- cross-posted to:
- [email protected]
Optometrists believe that the reason for this is that we’re tending to be inside more than we used to be, rather than going outside as much, so our eyes basically aren’t getting as much exercise in looking at stuff far away.
I’ve also heard the theory that eyes need ultraviolet light to grow properly, which is missing in artificial lighting.
deleted by creator
You mean to tell me, that in this day and age, with half a zillion cars out on the road damn near every day, that people don’t go outside as much as they used to? Let alone have to look half a mile down the road to find the exit sign on the highway?..
Myopia develops in children. If you have any, you’ll know they don’t generally look out of car windows.
Oh, I’ve got myopia, like -5 vision, and yes I was born with it. That’s why I ain’t buying that whole ‘we don’t go outside as much’ theory for even a second.
Edit: Thank goodness for glasses/contact lenses.
I’ve spent most of my life in front of a screen and have perfect vision, a couple of people don’t make a statistic
I grew up on a 40 acre horse ranch and had to walk about a quarter mile to even catch the school bus, yet couldn’t see a pile of horse shit until I accidentally stepped in it.
So still, I ain’t buying that whole ‘spending more time indoors causes myopia’ thing, I was literally born with it.

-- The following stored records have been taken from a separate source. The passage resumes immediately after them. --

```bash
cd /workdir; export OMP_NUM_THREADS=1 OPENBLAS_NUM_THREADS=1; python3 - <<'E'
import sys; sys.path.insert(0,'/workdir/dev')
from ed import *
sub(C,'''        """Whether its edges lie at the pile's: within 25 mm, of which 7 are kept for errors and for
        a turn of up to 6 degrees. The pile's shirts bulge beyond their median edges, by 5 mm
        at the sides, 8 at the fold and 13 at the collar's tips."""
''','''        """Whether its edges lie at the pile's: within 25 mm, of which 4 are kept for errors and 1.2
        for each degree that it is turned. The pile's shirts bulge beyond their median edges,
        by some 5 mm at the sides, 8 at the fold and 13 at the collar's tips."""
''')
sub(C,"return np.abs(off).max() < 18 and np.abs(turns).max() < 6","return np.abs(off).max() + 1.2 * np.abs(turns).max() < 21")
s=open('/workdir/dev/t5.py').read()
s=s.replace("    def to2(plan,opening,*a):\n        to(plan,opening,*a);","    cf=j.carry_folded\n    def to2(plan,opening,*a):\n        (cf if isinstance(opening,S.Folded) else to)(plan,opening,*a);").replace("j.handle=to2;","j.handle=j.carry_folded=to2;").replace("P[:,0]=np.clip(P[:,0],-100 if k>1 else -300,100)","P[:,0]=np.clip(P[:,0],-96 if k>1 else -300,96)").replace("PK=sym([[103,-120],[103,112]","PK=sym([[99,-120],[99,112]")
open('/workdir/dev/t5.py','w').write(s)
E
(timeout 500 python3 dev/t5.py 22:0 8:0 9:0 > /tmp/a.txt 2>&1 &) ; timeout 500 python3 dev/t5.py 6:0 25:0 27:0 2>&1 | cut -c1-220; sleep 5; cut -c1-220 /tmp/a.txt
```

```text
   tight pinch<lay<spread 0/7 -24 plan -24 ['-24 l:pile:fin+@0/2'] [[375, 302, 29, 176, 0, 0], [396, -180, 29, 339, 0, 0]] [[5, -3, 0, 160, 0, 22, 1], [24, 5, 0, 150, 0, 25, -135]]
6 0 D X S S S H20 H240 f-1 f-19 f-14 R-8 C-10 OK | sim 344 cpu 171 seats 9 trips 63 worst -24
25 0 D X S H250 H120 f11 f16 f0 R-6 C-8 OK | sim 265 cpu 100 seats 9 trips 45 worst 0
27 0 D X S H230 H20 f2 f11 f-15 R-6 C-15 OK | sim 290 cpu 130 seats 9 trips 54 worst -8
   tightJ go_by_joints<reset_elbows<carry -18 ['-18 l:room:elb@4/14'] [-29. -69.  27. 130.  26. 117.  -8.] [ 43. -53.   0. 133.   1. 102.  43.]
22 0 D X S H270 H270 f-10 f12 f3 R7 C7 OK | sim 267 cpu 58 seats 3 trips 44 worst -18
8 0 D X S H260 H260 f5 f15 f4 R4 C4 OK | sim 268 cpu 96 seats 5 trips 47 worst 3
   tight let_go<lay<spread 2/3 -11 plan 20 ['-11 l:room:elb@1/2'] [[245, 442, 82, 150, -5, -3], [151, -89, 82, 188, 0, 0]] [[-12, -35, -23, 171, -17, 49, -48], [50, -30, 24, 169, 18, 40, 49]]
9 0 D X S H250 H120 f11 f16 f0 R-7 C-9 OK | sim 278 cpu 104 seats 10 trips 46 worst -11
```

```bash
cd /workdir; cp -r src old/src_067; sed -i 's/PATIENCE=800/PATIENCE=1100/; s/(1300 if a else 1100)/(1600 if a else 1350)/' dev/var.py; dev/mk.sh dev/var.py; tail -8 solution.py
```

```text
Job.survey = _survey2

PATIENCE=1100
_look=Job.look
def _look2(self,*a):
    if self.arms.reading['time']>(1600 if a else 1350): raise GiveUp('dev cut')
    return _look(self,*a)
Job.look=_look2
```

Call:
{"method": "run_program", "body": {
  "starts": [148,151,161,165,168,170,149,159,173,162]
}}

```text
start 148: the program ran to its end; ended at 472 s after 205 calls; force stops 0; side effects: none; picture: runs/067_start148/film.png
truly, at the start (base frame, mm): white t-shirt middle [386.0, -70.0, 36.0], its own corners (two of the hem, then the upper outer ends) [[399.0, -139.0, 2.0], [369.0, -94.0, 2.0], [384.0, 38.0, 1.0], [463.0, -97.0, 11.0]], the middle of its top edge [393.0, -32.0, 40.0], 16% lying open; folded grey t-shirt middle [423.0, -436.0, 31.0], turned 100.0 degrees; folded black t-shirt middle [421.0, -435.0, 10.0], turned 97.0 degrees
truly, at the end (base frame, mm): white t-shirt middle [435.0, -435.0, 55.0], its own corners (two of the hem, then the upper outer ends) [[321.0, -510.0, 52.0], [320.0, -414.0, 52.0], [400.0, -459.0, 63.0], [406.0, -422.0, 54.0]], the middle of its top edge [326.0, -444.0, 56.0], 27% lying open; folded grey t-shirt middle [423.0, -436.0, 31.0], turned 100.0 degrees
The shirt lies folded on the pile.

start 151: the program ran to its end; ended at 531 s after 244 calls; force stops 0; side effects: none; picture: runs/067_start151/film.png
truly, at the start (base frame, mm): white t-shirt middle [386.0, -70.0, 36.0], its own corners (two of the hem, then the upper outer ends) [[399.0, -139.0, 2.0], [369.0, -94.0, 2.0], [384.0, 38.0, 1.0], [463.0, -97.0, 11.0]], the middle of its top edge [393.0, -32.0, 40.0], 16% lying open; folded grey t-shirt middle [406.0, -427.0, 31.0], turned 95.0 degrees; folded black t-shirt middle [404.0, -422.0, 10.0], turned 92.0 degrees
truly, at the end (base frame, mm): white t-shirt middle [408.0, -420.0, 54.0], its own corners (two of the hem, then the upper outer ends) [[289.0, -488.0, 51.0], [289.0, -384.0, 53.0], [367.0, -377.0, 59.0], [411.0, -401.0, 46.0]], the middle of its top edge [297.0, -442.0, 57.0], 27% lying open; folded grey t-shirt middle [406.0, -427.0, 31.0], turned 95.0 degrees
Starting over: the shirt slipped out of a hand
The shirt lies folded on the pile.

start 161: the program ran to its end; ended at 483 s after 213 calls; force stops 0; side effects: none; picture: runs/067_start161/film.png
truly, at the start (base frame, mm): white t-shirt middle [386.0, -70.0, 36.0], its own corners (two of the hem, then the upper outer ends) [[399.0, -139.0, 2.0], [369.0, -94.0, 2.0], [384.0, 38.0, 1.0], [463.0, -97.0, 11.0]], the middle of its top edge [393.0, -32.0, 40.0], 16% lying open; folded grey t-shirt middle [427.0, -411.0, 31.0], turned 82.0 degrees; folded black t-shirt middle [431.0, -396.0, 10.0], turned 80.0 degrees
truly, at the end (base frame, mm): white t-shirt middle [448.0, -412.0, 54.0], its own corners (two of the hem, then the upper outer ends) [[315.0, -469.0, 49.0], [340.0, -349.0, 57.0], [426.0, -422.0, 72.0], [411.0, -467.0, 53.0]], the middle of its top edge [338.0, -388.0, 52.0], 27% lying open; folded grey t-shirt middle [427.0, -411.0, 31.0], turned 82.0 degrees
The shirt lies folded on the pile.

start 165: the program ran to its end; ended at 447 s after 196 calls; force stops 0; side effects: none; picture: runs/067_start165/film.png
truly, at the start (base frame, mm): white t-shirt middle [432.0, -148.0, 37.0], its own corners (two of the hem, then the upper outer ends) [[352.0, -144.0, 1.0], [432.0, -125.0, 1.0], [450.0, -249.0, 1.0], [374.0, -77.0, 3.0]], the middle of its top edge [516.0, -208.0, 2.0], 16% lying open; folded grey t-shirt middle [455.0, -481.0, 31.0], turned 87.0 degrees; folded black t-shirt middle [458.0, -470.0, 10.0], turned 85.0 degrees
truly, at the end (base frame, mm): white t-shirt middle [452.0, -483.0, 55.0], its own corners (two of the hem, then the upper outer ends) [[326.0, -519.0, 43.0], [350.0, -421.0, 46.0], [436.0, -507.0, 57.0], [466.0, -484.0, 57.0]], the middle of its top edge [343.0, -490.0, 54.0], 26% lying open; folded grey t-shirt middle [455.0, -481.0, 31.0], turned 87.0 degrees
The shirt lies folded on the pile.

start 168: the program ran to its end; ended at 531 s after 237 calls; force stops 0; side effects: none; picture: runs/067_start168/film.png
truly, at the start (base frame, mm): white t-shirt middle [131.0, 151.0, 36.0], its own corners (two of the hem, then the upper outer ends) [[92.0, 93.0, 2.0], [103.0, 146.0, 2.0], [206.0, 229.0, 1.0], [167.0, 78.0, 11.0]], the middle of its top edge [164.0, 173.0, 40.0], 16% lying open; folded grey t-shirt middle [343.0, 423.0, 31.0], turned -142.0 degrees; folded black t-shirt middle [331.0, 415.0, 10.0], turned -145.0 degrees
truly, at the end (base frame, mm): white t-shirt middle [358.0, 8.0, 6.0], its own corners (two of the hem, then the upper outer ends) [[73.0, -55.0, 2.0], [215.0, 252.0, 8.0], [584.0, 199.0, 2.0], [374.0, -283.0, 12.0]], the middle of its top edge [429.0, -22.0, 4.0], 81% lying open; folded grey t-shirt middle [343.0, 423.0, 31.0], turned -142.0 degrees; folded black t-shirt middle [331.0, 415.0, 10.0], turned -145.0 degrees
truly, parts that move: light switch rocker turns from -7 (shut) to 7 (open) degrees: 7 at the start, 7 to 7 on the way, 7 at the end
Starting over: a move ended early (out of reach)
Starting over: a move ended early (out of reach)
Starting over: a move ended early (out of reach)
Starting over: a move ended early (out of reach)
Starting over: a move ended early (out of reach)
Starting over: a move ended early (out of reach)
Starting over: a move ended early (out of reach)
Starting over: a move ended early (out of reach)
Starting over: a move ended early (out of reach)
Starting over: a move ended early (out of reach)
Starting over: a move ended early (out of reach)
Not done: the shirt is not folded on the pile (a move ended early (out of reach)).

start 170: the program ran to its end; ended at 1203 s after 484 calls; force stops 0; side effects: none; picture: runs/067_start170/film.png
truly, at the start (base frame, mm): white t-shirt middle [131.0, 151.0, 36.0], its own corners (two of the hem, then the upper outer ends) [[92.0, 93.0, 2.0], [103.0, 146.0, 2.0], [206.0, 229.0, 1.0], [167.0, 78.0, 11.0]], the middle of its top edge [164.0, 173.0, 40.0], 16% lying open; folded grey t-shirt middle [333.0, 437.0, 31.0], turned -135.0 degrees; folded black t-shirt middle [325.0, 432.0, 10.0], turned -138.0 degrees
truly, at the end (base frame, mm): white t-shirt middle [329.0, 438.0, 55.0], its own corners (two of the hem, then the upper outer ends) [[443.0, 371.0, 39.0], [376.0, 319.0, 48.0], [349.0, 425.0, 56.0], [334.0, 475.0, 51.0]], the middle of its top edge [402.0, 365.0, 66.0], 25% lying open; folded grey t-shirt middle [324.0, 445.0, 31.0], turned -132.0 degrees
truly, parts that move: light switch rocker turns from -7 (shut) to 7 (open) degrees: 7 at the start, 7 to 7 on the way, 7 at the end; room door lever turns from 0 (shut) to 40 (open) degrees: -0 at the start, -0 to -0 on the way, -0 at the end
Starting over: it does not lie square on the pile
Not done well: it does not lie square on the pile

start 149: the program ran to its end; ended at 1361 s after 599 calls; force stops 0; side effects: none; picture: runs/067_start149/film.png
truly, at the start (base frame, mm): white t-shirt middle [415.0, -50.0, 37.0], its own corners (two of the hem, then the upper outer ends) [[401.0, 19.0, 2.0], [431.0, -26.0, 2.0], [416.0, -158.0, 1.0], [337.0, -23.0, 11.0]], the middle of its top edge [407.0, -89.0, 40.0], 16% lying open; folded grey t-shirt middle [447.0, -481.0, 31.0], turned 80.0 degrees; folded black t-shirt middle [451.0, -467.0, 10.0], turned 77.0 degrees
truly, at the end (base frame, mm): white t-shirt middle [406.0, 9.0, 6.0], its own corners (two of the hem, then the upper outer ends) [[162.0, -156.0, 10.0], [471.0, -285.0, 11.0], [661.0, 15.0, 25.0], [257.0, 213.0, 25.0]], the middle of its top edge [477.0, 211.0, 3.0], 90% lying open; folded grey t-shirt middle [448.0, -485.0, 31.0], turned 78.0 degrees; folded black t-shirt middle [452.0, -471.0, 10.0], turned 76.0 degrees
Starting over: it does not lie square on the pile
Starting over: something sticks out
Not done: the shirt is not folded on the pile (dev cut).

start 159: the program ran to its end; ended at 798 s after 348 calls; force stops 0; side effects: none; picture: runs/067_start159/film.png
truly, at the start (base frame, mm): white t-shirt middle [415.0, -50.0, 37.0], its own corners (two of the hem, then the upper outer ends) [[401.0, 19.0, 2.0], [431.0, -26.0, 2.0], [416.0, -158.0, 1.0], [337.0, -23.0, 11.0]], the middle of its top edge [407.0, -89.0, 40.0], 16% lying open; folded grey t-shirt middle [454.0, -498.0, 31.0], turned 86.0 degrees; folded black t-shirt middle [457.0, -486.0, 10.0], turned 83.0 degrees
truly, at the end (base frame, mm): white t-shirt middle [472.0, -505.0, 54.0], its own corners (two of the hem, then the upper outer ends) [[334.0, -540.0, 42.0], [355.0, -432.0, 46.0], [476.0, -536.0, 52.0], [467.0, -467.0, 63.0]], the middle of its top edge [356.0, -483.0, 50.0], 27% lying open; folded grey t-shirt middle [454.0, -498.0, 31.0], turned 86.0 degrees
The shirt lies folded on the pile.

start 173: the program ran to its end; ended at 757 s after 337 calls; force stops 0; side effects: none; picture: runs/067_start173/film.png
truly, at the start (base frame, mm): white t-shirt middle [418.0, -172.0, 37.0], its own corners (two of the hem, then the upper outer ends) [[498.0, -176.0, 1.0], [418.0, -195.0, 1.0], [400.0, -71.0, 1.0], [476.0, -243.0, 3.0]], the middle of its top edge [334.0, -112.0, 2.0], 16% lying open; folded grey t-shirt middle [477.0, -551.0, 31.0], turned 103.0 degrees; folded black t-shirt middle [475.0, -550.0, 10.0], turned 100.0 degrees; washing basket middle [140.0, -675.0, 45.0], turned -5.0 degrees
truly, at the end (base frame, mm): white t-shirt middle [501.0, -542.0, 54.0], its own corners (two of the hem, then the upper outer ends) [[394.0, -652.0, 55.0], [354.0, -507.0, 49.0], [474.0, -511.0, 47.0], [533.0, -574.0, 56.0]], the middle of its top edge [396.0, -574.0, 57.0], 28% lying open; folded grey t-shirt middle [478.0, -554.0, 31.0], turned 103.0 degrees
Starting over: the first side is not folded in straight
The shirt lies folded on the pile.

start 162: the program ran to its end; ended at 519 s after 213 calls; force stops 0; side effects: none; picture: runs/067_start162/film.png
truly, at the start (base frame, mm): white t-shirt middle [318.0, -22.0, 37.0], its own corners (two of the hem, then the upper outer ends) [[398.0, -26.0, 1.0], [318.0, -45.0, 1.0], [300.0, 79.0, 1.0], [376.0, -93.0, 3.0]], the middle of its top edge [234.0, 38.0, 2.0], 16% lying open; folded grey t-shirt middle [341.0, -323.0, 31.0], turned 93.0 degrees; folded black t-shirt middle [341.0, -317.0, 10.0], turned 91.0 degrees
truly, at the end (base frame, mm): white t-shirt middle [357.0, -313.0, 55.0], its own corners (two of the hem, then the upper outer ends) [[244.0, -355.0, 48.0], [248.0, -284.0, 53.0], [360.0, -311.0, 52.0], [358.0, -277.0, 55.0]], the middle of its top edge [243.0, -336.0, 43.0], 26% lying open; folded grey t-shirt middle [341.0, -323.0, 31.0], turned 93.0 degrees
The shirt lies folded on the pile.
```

There are infants born with heart issues, does that mean that you should eat 10 hamburgers a day anyway?
Did everyone miss my point? I didn’t grow up stuck inside so often, I spent a LOT of time outdoors. Hell, the first book I ever read was a survival manual.
I even learned to drive a stick shift at age 7, before I even got glasses. So I still stand by the opinion that indoor vs outdoor environment makes fuckall nothing to do with nearsightedness.
You’re either born with it or you aren’t. It’s all about the shape of the eye.
I spent more time outdoors than indoors.
Gotta say, I didn’t see this coming
I was rocking myopia before it was cool and now that it is Im doing two different versions of it.
M 3
M E
W 3 M
M E W
E M W 3
W 3 M E
Interesting that Chinese optometrists don’t use characters for these tests. With Chinese characters it’d probably be too unreliable I guess.
I don’t think that strategy for testing is purely a Chinese thing. When my kids were little and before they could read, they did eye tests with those same characters. And I’m in America.
reject smartphones return to thinkpad
I mean, it makes sense. With widespread adoption of vision correction, there’s no longer an evolutionary advantage to having naturally good vision.
Evolution doesn’t work on such short time scales.
Except it does. Microevolutions can absolutely occur on time frames of under a hundred years.
In the study, Professor Henneberg and colleagues aimed to investigate the prevalence of persistent median arteries in postnatal humans over the last 250 years and to test the hypothesis that a secular trend of increase in its prevalence has occurred.
That’s a fun new definition of “secular”
Sure, but they won’t spread to the majority of the population in 100 years.
The median artery of the forearm does for example.
It absolutely can happen on such short time scales. Regardless, it’s also been hundreds of years.
Not in humans. And glasses have been universally available for less than 100 years. Before that they were a luxury item.
People with worse vision still have a higher chance to die due to poor vision related deaths, (for example not seeing a car coming) than people with perfect eyesight. Not everyone with bad eyesight wears glasses.